Eine Megabaustelle, an der emsig gearbeitet wird, die ersten Stockwerke scheinen nur auf den ersten Blick vollendet, zwischendrin gähnen noch Löcher in der Sockelzone. Weiter oben, einer klaffenden Wunde gleich, zitiert das Ziegelmauerwerk das Colosseum und damit höchste römische Baukunst herbei. Ob die mit ihren Spitzhacken "winzig-ohnmächtig am Fels Herumpickenden" (Klaus Demus) jemals ihr Soll erfüllen, darf, ja muss angezweifelt werden.

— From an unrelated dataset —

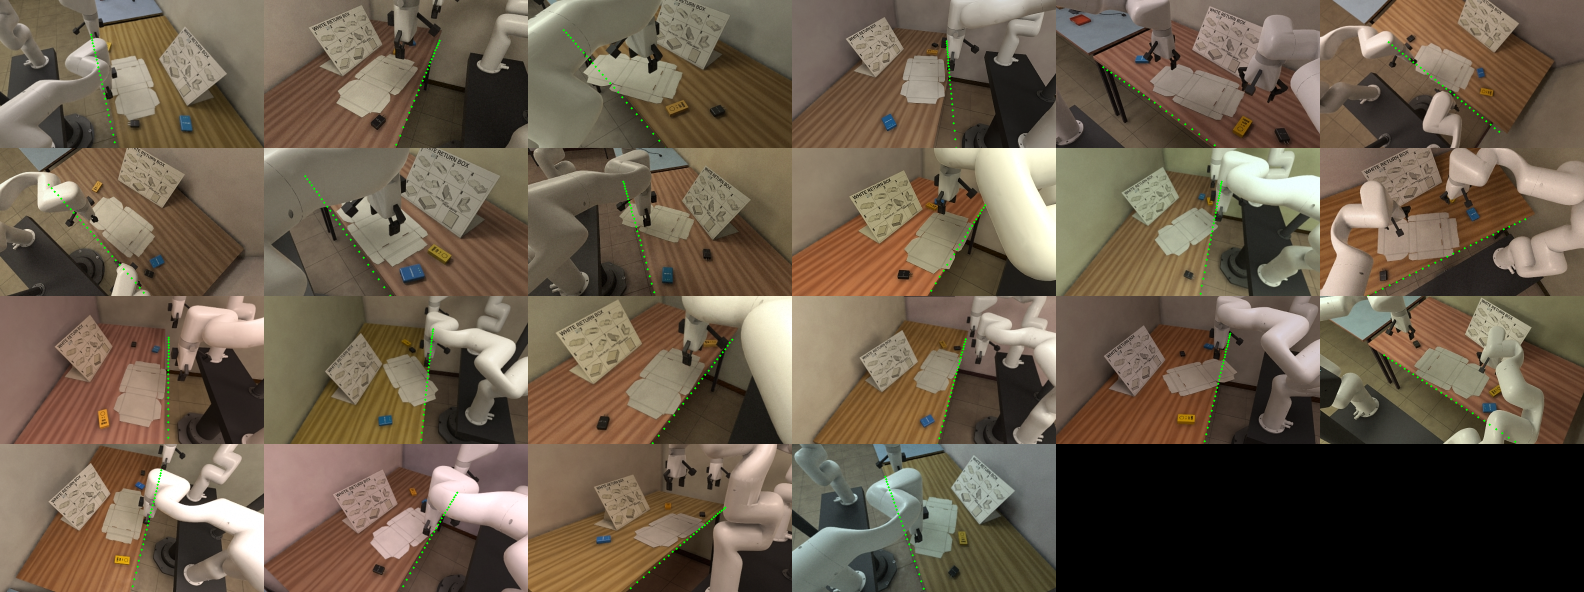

Als ob das menschliche Streben nach Vollkommenheit zum Himmel stinken würde, sollte die Spitze des babylonischen Turms eben diesen erreichen. Zum Scheitern verurteilt, wie schon im Ersten Buch Mose zitiert und von Pieter Brueghel dem Älteren 1563 in schier unerschöpflichem Ideenreichtum verewigt. Eine geniale Fantasie, mit einem satirischen Schlenker auf die Technologie der Weltbaumeister.
Ehemals im Besitz eines Antwerpener Bankiers, gelangte das Werk in die Sammlung Rudolf II. und darf im Kunsthistorischen Museum (Wien) bewundert werden, das bekanntlich über den umfangreichsten Bestand an Gemälden dieses Brueghels verfügt. Die Fachwelt nennt dieses auch den "großen Turmbau", zur Unterscheidung der später entstandenen Fassung ("kleiner Turmbau", Van-Beuningen-Museum, Rotterdam), bei der er einen größeren Maßstab zulasten der detailreichen Schilderung gewählt hatte.
Vom Nachfolger zum Brueghel
Nach dem Tod des Älteren (1569) begann sein Sohn, Pieter der Jüngere, in den 1580ern an Wiederholungen der erfolgreichsten Motive seines Vaters zu arbeiten. So schuf er auch vom Turmbau zu Babel zwei Versionen, die sich beide an der Wiener Komposition orientierten. Und eine dieser gelangt nach 1966 (6000 Pfund) und 1986 (40.000 Pfund) am 4. Juli neuerlich bei Sotheby's in London zur Versteigerung. Der Unterschied: Die ersten beiden Male wechselte das Werk als "Brueghel-Nachfolger" den Besitzer. Klaus Ertz, der Brueghel-Spezialist und Autor mehrerer Werkverzeichnisse, attestierte bereits vor einigen Jahren, dass es sich bei diesem Bild zweifelsfrei um ein authentisches Werk handle und es auf Basis stilistischer Vergleiche um 1585-1595 zu datieren sei.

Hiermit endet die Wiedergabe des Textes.